The Texas and Florida laws were part of the pushback to perceived censorship of conservative views by tech companies, including Meta, Google parent Alphabet Inc. and others. The laws required the platforms to offer a detailed explanation and appeals process when users or their content were blocked. Tech companies sued to end the laws.

The U.S. Court of Appeals for the 11th Circuit enjoined parts of the Florida law on First Amendment grounds, while the 5th Circuit upheld the Texas law but stayed its enforcement pending appeal. Both states appealed to the U.S. Supreme Court.

Justice Elena Kagan criticized the 5th Circuit decision that upheld the Texas law, writing for a six-justice majority that social media content moderation is free speech protected by the First Amendment to the Constitution.

“Deciding on the third-party speech that will be included in or excluded from a compilation — and then organizing and presenting the included items — is expressive activity of its own,” Kagan wrote.


Although privacy advocates opposed the Texas and Florida laws, some were alarmed by the majority opinion likening actions of social media companies to those made in newsrooms.

Kagan’s views are “disappointing, because it analogizes social media platforms to the editorial work of newspapers,” said Fordham Law professor Zephyr Teachout, a senior adviser at the American Economic Liberties Project.

“As we argued in our amicus brief, and as noted in today’s concurring opinions, social media platforms are more like town squares,” Teachout said in a statement. “The First Amendment is not a shield for censorship and discrimination in the town square, and it shouldn’t protect against discrimination and targeting by opaque algorithms.”

Expanding First Amendment protections to include content moderation and curation by tech companies could potentially result in protections even in cases where no human judgment is involved, according to Tim Wu, a law professor at Columbia University who previously served as a senior White House official on tech policy.

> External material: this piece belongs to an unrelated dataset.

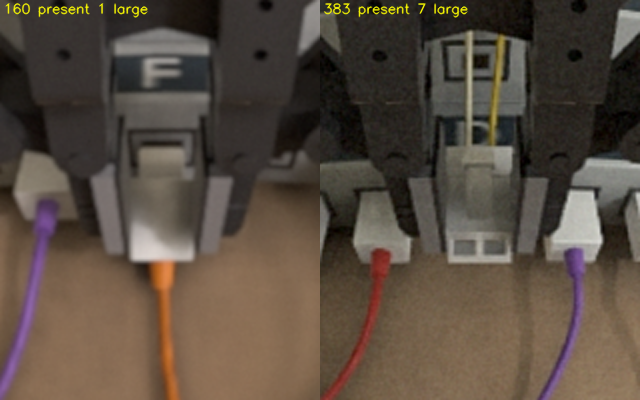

“The next phase in this struggle will presumably concern the regulation of artificial intelligence,” Wu wrote in a July 2 op-ed in The New York Times. “I fear that the First Amendment will be extended to protect machine speech — at considerable human cost.”

Algorithms that are currently used by tech companies to determine which posts and content are allowed and which are taken down are merely automated versions of human choices, Jain argued.

Jain offered the example of computer code screening and flagging users’ posts for certain terms and phrases considered by the tech platforms to be hateful speech. “Even though it’s an algorithm in some ways, implementing human decision,” he said.

In the context of protecting Americans’ data privacy, some members of Congress have been mulling ways to curb the broad liability protections that tech companies enjoy because of Section 230.

In recent months, top House lawmakers including Energy and Commerce Chair Cathy McMorris Rodgers, R-Wash., and ranking member Frank Pallone Jr., D-N.J., have held hearings on sunsetting such protections by the end of 2025.

“As written, Section 230 was originally intended to protect internet service providers from being held liable for content posted by a third-party user or for removing truly horrific or illegal content,” Rodgers said at a committee hearing in May. But giant social media platforms have been “exploiting this to profit off us and use the information we share to develop addictive algorithms that push content onto our feeds.”

Some fear the emergence of powerful artificial intelligence systems that could potentially make decisions on their own without human direction will complicate the question of First Amendment protections for content moderation.

According to Jain, Justice Amy Coney Barrett, in her concurring opinion, raised the question of a future where tech companies could develop an artificial intelligence tool whose job is to figure out what is hateful, what isn’t and whether a human really is making an expressive choice protected by the First Amendment.

“That’s a question the [justices] don’t answer,” Jain said.